Um dies beispielsweise anhand der Frage zu beantworten welchen Einfluss denn die Reform konkret auf einen Schüler hat:

1) Der Hintergrund ist es „intern“ zu differenzieren statt „extern“ (so wie es bisher gewesen ist - H, R, Gy). Damit wird eine höhere „Durchlässigkeit“ zwischen den Schulformen erzeugt, was dem „Lernschwachen“ die Chance gibt sich über einen längeren Zeitraum zu steigern, um so doch noch vielleicht das Abitur zu schaffen. Viele Schüler kennen das und haben es mir geschildert, als ich nachgefragt habe: oft waren „die Guten“ früher sehr schwach in der Schule; viele haben ihr Engagement auch erst in den höheren Klassen ausleben können. Das ist entwicklungspsychologisch aber auch ganz normal. Vor allem in den „jüngeren“ Klassen spielen andere Dinge wie die Persönlichkeitsentfaltung und die Sozialisation eine vordergründige Rolle - die durch die Schule künstlich erzeugte Messung der Leistung anhand von Noten ist eigentlich entwicklungspsychologischen Erkenntnissen entgegengesetzt. Deshalb ist es mittlerweile auch so, dass Entwicklungsberichte geschrieben werden. So sind Lehrer dazu angehalten die ganzheitliche Entwicklung des Kindes zu verfolgen und zu lenken. Da Persönlichkeitsbildungsprozesse jedoch über Jahre dauern, aber auch manchmal nötig sind, um eine gesteigerte Leistungsbereitschaft des Kindes überhaupt zu aktivieren, ist eine „interne“ Differenzierung sinnvoller als eine „externe“. Der Einfluss auf leistungsstärkere Schüler durch die Bildungsreform ist noch nicht ausreichend untersucht worden, internationale Studien belegen jedoch auch einen positiven Einfluss auf diese Schüler, meist aber nur dadurch, dass sie mit in Lehrprozesse mit einbezogen werden. Bei übermäßig leistungsstarken Schülern sehe ich jedoch noch eine Lücke in der Bildungsreform, da es kaum Angebote für Hochbegabte gibt und ich mir noch nicht sicher bin ob die Zentren für unterstützende Pädagogik (ZuP) aufgrund der derzeitigen (geringen) Kapazität in der Lage sein werden dieser Aufgabe ausreichend nachzukommen. Dieses Defizit zu bewältigen ist eine Aufgabe für die Zukunft. Deshalb plädiere ich auch für eine Erhöhung der Kapazitäten/Ressourcen der ZuPs.

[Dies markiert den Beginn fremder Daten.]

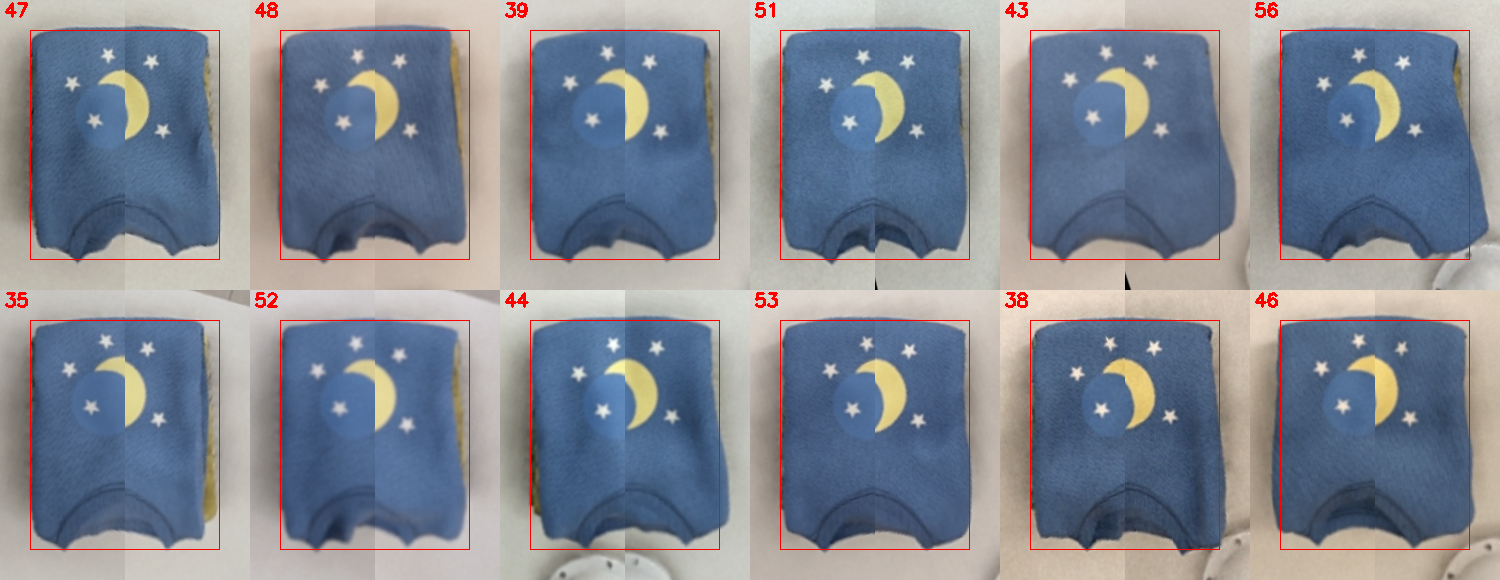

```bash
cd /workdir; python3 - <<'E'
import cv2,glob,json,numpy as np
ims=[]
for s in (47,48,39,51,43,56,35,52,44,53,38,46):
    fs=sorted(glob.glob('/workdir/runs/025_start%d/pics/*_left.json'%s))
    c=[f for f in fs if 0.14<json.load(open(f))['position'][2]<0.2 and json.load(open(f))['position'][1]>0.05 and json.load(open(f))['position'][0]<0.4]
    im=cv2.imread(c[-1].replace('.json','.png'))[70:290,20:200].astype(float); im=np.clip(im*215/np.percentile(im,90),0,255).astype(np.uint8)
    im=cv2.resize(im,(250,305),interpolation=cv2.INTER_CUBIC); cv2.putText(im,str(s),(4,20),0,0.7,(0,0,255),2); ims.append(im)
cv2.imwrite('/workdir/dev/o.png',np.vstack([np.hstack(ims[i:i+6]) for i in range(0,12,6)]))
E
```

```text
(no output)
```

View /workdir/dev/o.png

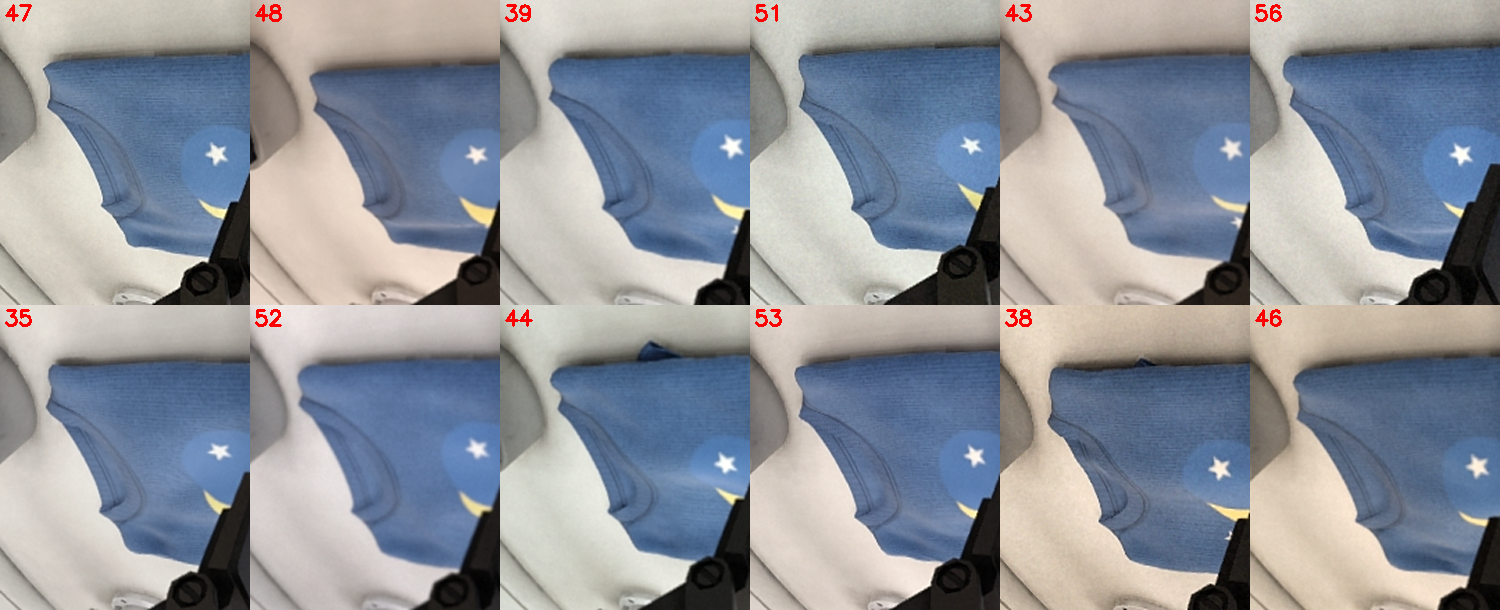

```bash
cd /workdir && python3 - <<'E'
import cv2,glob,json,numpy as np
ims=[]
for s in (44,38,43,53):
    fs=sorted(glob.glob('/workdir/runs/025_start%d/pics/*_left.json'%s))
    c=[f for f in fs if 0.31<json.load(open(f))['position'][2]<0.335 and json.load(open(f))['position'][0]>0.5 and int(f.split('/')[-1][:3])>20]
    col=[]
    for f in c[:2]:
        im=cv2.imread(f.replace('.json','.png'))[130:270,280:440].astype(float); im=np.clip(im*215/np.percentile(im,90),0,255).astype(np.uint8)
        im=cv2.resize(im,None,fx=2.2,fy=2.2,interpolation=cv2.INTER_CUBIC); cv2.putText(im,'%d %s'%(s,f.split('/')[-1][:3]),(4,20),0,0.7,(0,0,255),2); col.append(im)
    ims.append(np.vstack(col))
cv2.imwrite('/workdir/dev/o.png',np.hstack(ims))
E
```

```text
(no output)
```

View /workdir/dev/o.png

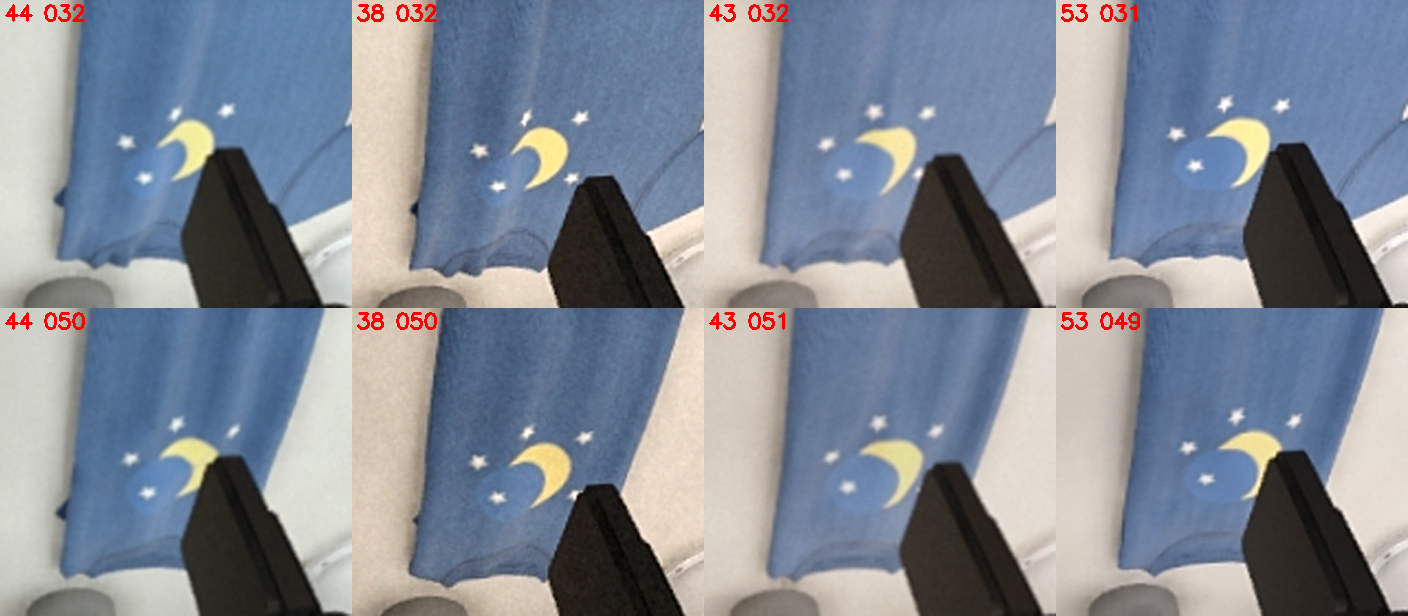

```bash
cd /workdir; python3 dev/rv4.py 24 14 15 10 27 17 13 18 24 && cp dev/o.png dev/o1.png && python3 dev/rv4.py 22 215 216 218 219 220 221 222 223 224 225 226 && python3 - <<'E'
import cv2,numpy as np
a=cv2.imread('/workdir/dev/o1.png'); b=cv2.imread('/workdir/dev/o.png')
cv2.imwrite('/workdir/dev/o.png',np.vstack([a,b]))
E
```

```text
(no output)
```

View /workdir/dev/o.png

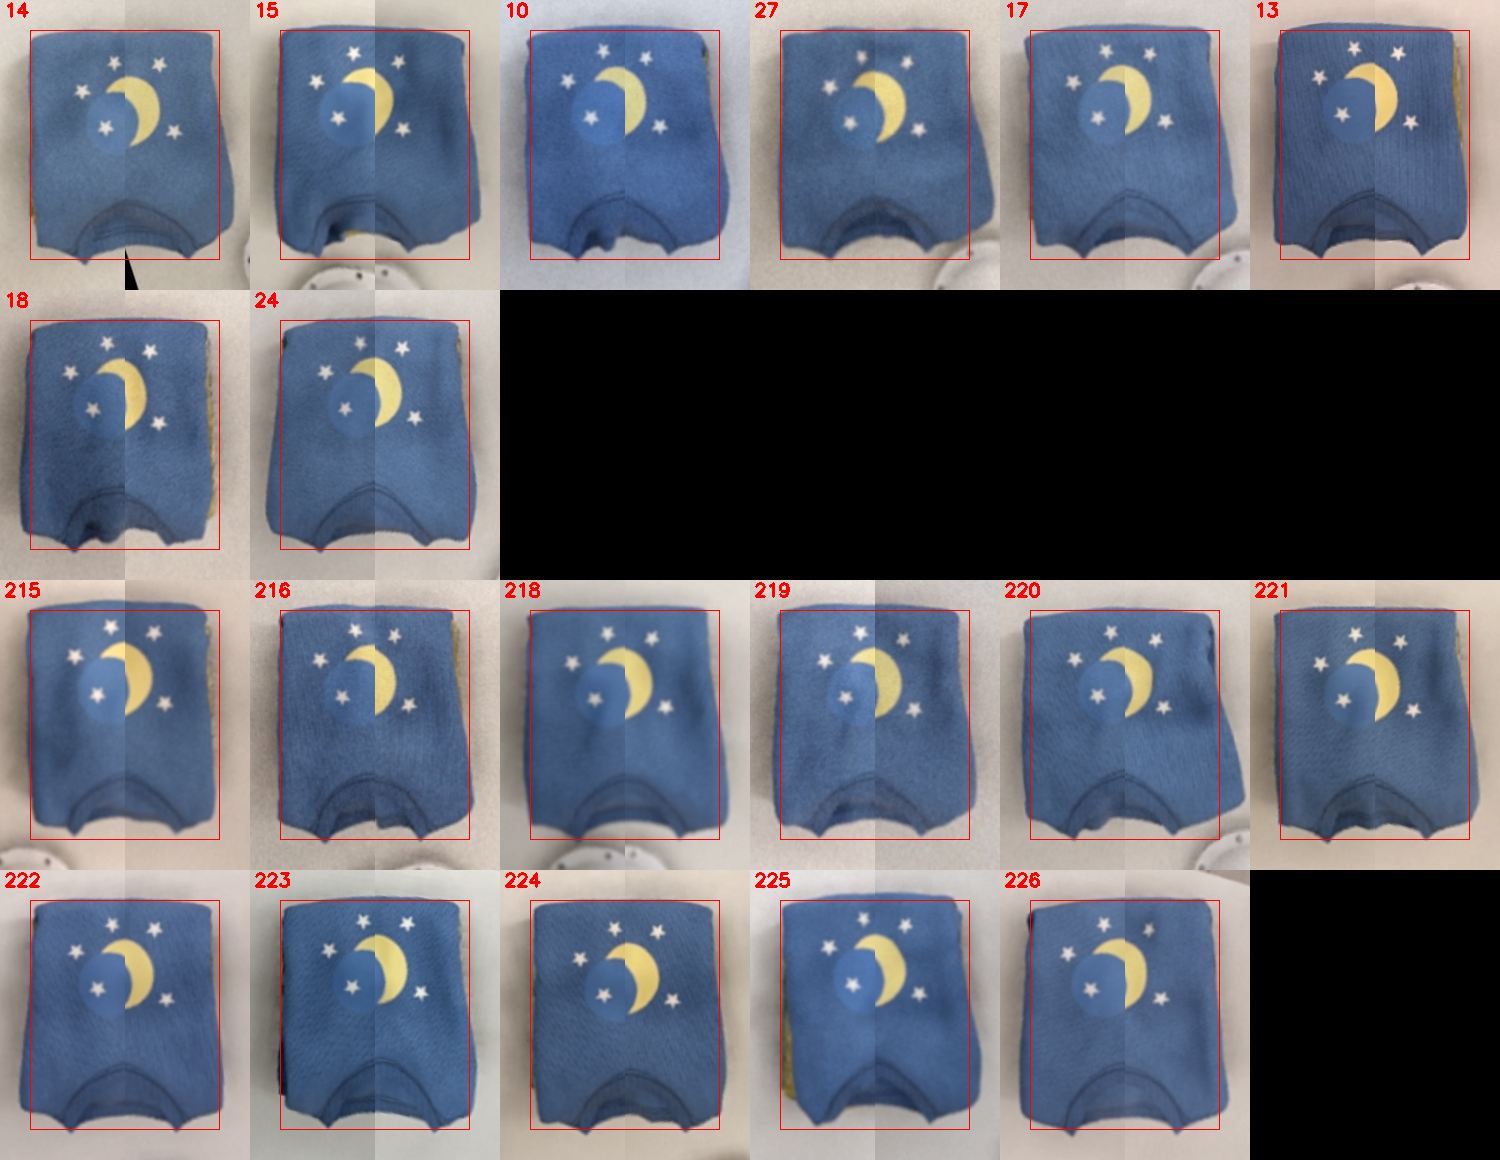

2) Da nun alle Schüler - ob Leistungsstark oder Leistungsschwach - im Klassenzimmer sitzen, kommt es aber auch zu einem nicht unerheblichen Problem: nach fachdidaktischen Erkenntnissen, soll der Stoff möglichst so vermittelt werden, dass er das Kind weder unterfordert, noch überfordert. Stattdessen sollte der Stoff so vermittelt werden, dass er immer etwas „höher“ als das momentane Leistungsniveau des Kindes ist. Doch was heißt das nun für die Praxis? Das bedeutet im Idealfall, dass der Lehrer bei einer Klasse von 28 Schülern auch 28 verschiedene Arbeitsmaterialien, 28 verschiedene Klausuren und 28 verschiedene Arbeitsformen in jeder Unterrichtsstunde bereitstellt. Wie es klingt, ist es auch tatsächlich: nämlich schwachsinnig, weil es einfach zeitlich unmöglich für den Lehrer ist. Daher wird meist so „binnendifferenziert“, dass der Lehrer 2 bis 3 verschiedene Niveaustufen anbietet, wodurch der Lernschwache bspw. Die Chance bekommt auszuwählen, ob er die schwierige Klausur schreiben will und normal bewertet wird, oder ob er die leichtere Klausur schreiben möchte, mindestens eine 4 bekommt aber auch nur höchstens eine 2 (Beispiel). Aber auch diese Differenzierung bedeutet immer noch einen wahnsinnigen Aufwand für den Lehrer, weil er eigentlich einen Kurs 2-3x vorbereiten und nachbereiten müsste. Bei 12-14 verschiedenen Kursen bedeutete das, dass man insgesamt 42 verschiedene Kurse vor- und nachbereiten müsste (3x14). Dementsprechend sieht die Realität eher so aus, dass überhaupt nicht binnendifferenziert wird.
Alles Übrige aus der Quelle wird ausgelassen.